Una deriva che potrebbe portare al completo naufragio del Movimento, ma anche all’insignificanza del nuovo partito che ha in testa Di Maio, “Insieme per il futuro”. Su questo, a Di Maio mi piacerebbe chiedere: insieme a chi e per quale tipo di futuro? Dopo di che, non per fare il filologo saccente, ma lasciatemi dire che utilizzare l’avverbio “insieme” per un soggetto politico che nasce da una scissione e non dall’aggregazione di più forze politiche è contraddittorio e disdicevole. Le parole sono importanti, hanno un preciso peso specifico, sono pietre.

Inoltre, sempre a lui, ma anche a Giuseppe Conte, mi piacerebbe porre alcune domande. Qual è, rispettivamente, il vostro progetto per l’Italia? quale visione politica avete? come pensate di far uscire l’Italia dalle angustie in cui è precipitata a causa della pandemia e delle ristrettezze dovute alla guerra in Ucraina? quale energia creativa metterete a disposizione degli italiani? Interrogativi di non poco conto che presuppongono un programma e una collocazione culturale e filosofica che al momento sia l’uno che l’altro non sembrano avere.

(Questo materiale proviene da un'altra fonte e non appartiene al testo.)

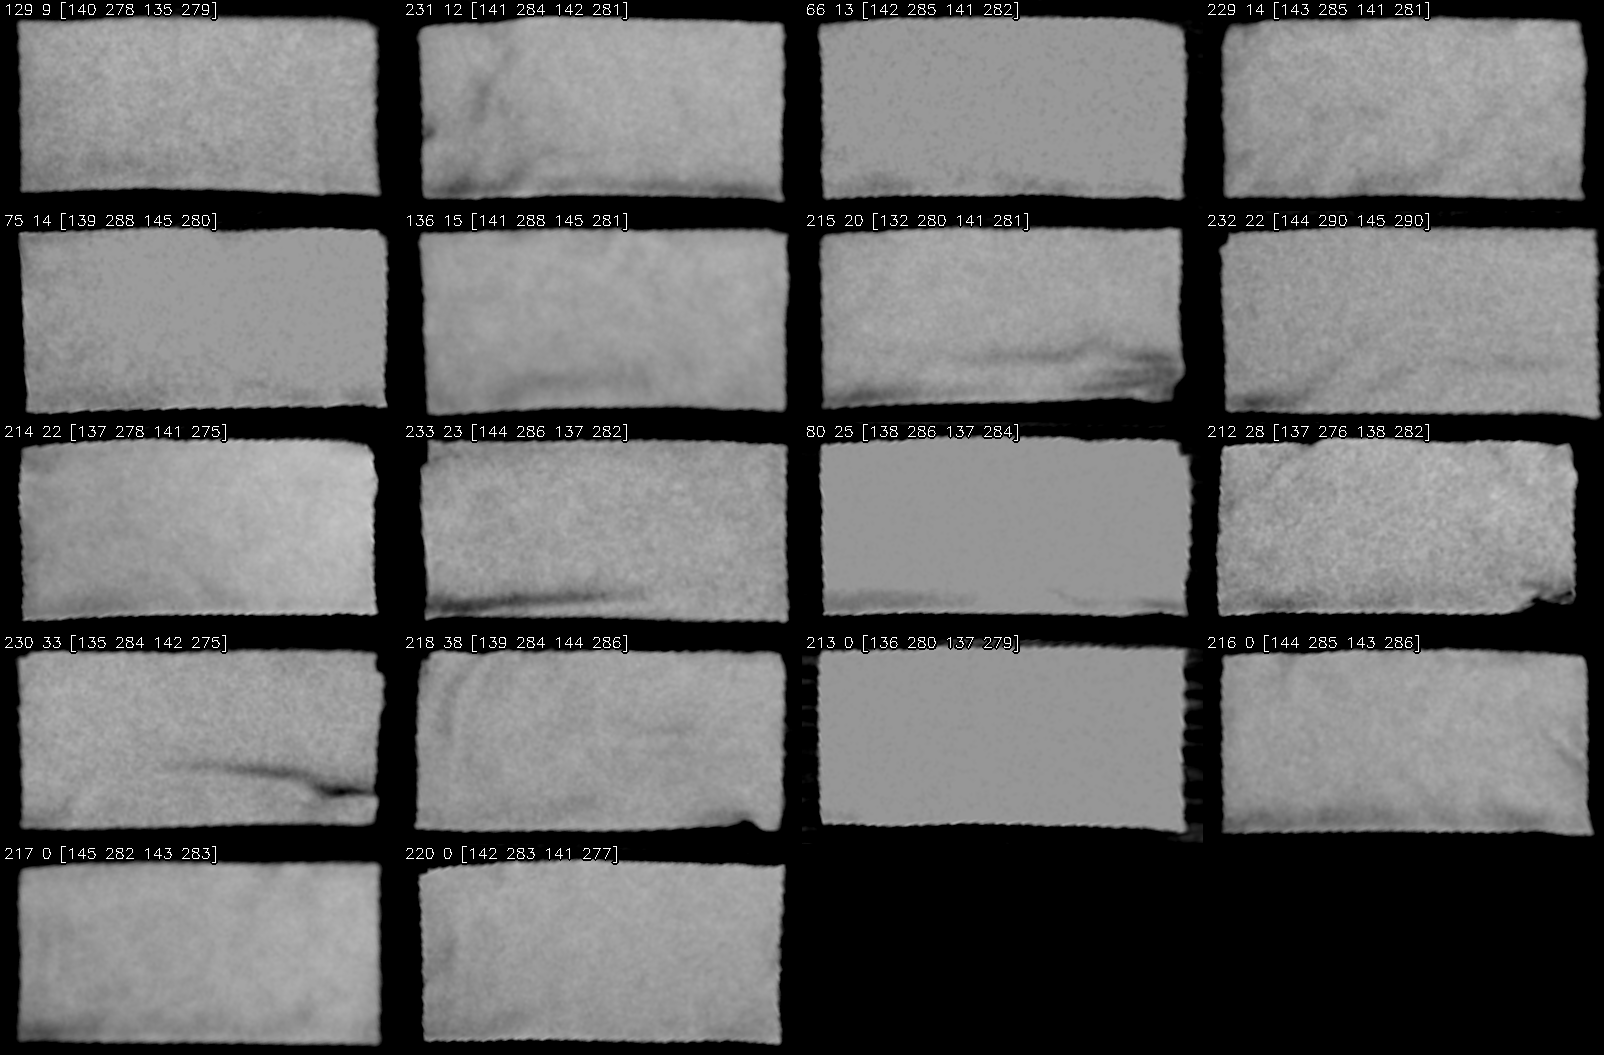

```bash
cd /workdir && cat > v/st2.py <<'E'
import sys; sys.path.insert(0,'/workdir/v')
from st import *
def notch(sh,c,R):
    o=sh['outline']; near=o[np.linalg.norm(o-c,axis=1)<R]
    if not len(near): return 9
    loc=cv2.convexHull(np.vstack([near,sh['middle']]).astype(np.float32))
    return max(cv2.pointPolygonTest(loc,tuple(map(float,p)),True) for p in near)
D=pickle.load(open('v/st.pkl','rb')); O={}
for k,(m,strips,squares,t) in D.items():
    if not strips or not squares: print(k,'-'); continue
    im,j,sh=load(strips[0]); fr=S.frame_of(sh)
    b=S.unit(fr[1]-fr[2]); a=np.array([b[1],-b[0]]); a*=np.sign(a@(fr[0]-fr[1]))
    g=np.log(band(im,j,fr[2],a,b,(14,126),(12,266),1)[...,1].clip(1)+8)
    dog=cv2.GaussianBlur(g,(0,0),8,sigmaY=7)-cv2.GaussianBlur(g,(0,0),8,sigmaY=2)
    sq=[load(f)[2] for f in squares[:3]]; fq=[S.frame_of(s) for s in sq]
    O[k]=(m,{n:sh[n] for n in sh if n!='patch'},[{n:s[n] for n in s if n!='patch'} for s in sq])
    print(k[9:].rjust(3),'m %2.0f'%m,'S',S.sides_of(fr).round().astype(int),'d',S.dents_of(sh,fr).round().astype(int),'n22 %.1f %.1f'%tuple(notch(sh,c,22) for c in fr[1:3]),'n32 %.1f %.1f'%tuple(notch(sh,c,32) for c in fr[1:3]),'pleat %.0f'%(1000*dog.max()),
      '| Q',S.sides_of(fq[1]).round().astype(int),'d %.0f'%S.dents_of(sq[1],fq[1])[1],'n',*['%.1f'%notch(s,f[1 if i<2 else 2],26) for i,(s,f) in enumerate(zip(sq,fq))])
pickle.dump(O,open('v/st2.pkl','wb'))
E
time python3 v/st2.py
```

Quello che appare evidente è che quest’ennesima operazione partitica non farà bene al quadro politico in generale, alla stabilità del Paese e al suo prestigio internazionale. In particolare, non gioverà all’area di centrosinistra che vedrà molti voti, oggi in libera uscita, dirigersi poi verso la destra di Meloni e Salvini.
Ma questo è solo responsabilità della Sinistra a cui da tempo manca una chiara progettualità e quindi forza attrattiva.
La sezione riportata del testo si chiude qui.